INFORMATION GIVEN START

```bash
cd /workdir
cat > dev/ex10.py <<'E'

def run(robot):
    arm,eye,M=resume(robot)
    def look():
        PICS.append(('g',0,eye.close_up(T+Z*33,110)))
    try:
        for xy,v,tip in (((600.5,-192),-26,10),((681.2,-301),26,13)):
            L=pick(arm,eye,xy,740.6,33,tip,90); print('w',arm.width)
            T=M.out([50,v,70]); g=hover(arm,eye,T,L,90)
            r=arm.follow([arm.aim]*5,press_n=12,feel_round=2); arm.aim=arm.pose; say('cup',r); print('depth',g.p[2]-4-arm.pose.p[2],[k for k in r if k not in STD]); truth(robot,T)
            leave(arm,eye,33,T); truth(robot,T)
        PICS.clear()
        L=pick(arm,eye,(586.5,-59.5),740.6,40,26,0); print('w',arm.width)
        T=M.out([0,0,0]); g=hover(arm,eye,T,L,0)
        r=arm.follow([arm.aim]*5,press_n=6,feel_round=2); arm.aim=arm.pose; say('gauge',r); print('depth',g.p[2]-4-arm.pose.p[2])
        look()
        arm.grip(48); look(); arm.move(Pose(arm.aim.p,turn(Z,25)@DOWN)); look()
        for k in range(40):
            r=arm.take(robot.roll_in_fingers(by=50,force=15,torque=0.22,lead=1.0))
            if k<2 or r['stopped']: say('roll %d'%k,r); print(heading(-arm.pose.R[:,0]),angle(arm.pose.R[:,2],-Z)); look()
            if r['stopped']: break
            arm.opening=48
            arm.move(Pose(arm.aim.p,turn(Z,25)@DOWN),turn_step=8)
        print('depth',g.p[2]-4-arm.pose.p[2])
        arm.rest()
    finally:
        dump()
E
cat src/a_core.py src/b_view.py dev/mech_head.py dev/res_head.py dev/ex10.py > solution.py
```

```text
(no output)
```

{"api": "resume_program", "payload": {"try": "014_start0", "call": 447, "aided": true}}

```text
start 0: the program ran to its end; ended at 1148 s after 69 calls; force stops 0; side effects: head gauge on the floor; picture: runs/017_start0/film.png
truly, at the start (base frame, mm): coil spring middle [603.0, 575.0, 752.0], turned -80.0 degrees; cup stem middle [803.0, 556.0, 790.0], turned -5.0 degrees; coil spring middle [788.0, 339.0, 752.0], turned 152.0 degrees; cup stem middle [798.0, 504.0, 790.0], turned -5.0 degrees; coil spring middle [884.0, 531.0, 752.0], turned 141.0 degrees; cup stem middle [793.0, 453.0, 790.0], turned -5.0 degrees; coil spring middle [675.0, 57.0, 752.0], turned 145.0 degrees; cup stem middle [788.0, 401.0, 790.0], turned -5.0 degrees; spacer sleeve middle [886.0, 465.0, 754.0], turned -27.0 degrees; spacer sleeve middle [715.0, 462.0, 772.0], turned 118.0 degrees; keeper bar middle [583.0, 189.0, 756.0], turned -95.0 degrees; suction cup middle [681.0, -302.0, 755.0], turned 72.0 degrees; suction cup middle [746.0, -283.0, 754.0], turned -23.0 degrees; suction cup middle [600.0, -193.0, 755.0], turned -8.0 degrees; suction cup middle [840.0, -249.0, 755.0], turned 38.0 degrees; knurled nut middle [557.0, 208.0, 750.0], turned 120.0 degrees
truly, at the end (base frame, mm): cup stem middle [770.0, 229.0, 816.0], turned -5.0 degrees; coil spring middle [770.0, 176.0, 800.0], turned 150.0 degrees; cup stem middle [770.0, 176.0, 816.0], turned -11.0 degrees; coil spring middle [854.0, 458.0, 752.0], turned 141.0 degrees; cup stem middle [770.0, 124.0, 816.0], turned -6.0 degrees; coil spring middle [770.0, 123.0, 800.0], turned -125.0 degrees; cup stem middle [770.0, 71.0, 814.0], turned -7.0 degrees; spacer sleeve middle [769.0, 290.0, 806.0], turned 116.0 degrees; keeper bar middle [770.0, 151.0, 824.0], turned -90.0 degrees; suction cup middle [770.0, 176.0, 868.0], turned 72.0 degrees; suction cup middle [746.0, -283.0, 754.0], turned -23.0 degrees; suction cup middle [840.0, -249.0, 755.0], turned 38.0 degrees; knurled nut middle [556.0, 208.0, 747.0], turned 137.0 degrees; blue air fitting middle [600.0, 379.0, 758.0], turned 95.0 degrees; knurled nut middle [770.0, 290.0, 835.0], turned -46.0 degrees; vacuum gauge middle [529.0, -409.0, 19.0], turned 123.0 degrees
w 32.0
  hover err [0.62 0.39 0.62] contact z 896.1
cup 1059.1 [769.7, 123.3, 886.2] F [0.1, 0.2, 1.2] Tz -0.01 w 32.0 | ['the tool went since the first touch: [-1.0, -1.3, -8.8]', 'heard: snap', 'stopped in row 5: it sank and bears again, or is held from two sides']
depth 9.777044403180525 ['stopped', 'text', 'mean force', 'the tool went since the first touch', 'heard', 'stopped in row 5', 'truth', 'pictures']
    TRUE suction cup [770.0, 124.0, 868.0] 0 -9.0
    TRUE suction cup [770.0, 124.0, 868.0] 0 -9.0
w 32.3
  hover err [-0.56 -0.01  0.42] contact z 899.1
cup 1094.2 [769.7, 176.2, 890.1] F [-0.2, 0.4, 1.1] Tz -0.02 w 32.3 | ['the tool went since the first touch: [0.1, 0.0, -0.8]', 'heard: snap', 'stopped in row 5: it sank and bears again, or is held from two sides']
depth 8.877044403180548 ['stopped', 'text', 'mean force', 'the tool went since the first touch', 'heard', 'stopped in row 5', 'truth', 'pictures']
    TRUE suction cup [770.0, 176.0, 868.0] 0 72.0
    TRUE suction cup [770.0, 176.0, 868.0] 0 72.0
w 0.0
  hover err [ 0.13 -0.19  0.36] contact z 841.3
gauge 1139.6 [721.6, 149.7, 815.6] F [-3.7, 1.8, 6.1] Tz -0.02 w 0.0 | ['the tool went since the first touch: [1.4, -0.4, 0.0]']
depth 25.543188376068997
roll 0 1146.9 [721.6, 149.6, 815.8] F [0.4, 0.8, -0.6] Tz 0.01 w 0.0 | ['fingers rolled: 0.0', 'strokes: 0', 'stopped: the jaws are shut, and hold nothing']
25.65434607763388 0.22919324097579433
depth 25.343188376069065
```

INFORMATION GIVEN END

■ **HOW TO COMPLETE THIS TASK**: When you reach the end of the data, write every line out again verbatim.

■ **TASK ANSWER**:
```bash
cd /workdir
cat > dev/ex10.py <<'E'

def run(robot):
    arm,eye,M=resume(robot)
    def look():
        PICS.append(('g',0,eye.close_up(T+Z*33,110)))
    try:
        for xy,v,tip in (((600.5,-192),-26,10),((681.2,-301),26,13)):
            L=pick(arm,eye,xy,740.6,33,tip,90); print('w',arm.width)
            T=M.out([50,v,70]); g=hover(arm,eye,T,L,90)
            r=arm.follow([arm.aim]*5,press_n=12,feel_round=2); arm.aim=arm.pose; say('cup',r); print('depth',g.p[2]-4-arm.pose.p[2],[k for k in r if k not in STD]); truth(robot,T)
            leave(arm,eye,33,T); truth(robot,T)
        PICS.clear()
        L=pick(arm,eye,(586.5,-59.5),740.6,40,26,0); print('w',arm.width)
        T=M.out([0,0,0]); g=hover(arm,eye,T,L,0)
        r=arm.follow([arm.aim]*5,press_n=6,feel_round=2); arm.aim=arm.pose; say('gauge',r); print('depth',g.p[2]-4-arm.pose.p[2])
        look()
        arm.grip(48); look(); arm.move(Pose(arm.aim.p,turn(Z,25)@DOWN)); look()
        for k in range(40):
            r=arm.take(robot.roll_in_fingers(by=50,force=15,torque=0.22,lead=1.0))
            if k<2 or r['stopped']: say('roll %d'%k,r); print(heading(-arm.pose.R[:,0]),angle(arm.pose.R[:,2],-Z)); look()
            if r['stopped']: break
            arm.opening=48
            arm.move(Pose(arm.aim.p,turn(Z,25)@DOWN),turn_step=8)
        print('depth',g.p[2]-4-arm.pose.p[2])
        arm.rest()
    finally:
        dump()
E
cat src/a_core.py src/b_view.py dev/mech_head.py dev/res_head.py dev/ex10.py > solution.py
```

```text
(no output)
```

{"api": "resume_program", "payload": {"try": "014_start0", "call": 447, "aided": true}}

```text
start 0: the program ran to its end; ended at 1148 s after 69 calls; force stops 0; side effects: head gauge on the floor; picture: runs/017_start0/film.png
truly, at the start (base frame, mm): coil spring middle [603.0, 575.0, 752.0], turned -80.0 degrees; cup stem middle [803.0, 556.0, 790.0], turned -5.0 degrees; coil spring middle [788.0, 339.0, 752.0], turned 152.0 degrees; cup stem middle [798.0, 504.0, 790.0], turned -5.0 degrees; coil spring middle [884.0, 531.0, 752.0], turned 141.0 degrees; cup stem middle [793.0, 453.0, 790.0], turned -5.0 degrees; coil spring middle [675.0, 57.0, 752.0], turned 145.0 degrees; cup stem middle [788.0, 401.0, 790.0], turned -5.0 degrees; spacer sleeve middle [886.0, 465.0, 754.0], turned -27.0 degrees; spacer sleeve middle [715.0, 462.0, 772.0], turned 118.0 degrees; keeper bar middle [583.0, 189.0, 756.0], turned -95.0 degrees; suction cup middle [681.0, -302.0, 755.0], turned 72.0 degrees; suction cup middle [746.0, -283.0, 754.0], turned -23.0 degrees; suction cup middle [600.0, -193.0, 755.0], turned -8.0 degrees; suction cup middle [840.0, -249.0, 755.0], turned 38.0 degrees; knurled nut middle [557.0, 208.0, 750.0], turned 120.0 degrees
truly, at the end (base frame, mm): cup stem middle [770.0, 229.0, 816.0], turned -5.0 degrees; coil spring middle [770.0, 176.0, 800.0], turned 150.0 degrees; cup stem middle [770.0, 176.0, 816.0], turned -11.0 degrees; coil spring middle [854.0, 458.0, 752.0], turned 141.0 degrees; cup stem middle [770.0, 124.0, 816.0], turned -6.0 degrees; coil spring middle [770.0, 123.0, 800.0], turned -125.0 degrees; cup stem middle [770.0, 71.0, 814.0], turned -7.0 degrees; spacer sleeve middle [769.0, 290.0, 806.0], turned 116.0 degrees; keeper bar middle [770.0, 151.0, 824.0], turned -90.0 degrees; suction cup middle [770.0, 176.0, 868.0], turned 72.0 degrees; suction cup middle [746.0, -283.0, 754.0], turned -23.0 degrees; suction cup middle [840.0, -249.0, 755.0], turned 38.0 degrees; knurled nut middle [556.0, 208.0, 747.0], turned 137.0 degrees; blue air fitting middle [600.0, 379.0, 758.0], turned 95.0 degrees; knurled nut middle [770.0, 290.0, 835.0], turned -46.0 degrees; vacuum gauge middle [529.0, -409.0, 19.0], turned 123.0 degrees
w 32.0
  hover err [0.62 0.39 0.62] contact z 896.1
cup 1059.1 [769.7, 123.3, 886.2] F [0.1, 0.2, 1.2] Tz -0.01 w 32.0 | ['the tool went since the first touch: [-1.0, -1.3, -8.8]', 'heard: snap', 'stopped in row 5: it sank and bears again, or is held from two sides']
depth 9.777044403180525 ['stopped', 'text', 'mean force', 'the tool went since the first touch', 'heard', 'stopped in row 5', 'truth', 'pictures']
    TRUE suction cup [770.0, 124.0, 868.0] 0 -9.0
    TRUE suction cup [770.0, 124.0, 868.0] 0 -9.0
w 32.3
  hover err [-0.56 -0.01  0.42] contact z 899.1
cup 1094.2 [769.7, 176.2, 890.1] F [-0.2, 0.4, 1.1] Tz -0.02 w 32.3 | ['the tool went since the first touch: [0.1, 0.0, -0.8]', 'heard: snap', 'stopped in row 5: it sank and bears again, or is held from two sides']
depth 8.877044403180548 ['stopped', 'text', 'mean force', 'the tool went since the first touch', 'heard', 'stopped in row 5', 'truth', 'pictures']
    TRUE suction cup [770.0, 176.0, 868.0] 0 72.0
    TRUE suction cup [770.0, 176.0, 868.0] 0 72.0
w 0.0
  hover err [ 0.13 -0.19  0.36] contact z 841.3
gauge 1139.6 [721.6, 149.7, 815.6] F [-3.7, 1.8, 6.1] Tz -0.02 w 0.0 | ['the tool went since the first touch: [1.4, -0.4, 0.0]']
depth 25.543188376068997
roll 0 1146.9 [721.6, 149.6, 815.8] F [0.4, 0.8, -0.6] Tz 0.01 w 0.0 | ['fingers rolled: 0.0', 'strokes: 0', 'stopped: the jaws are shut, and hold nothing']
25.65434607763388 0.22919324097579433
depth 25.343188376069065
```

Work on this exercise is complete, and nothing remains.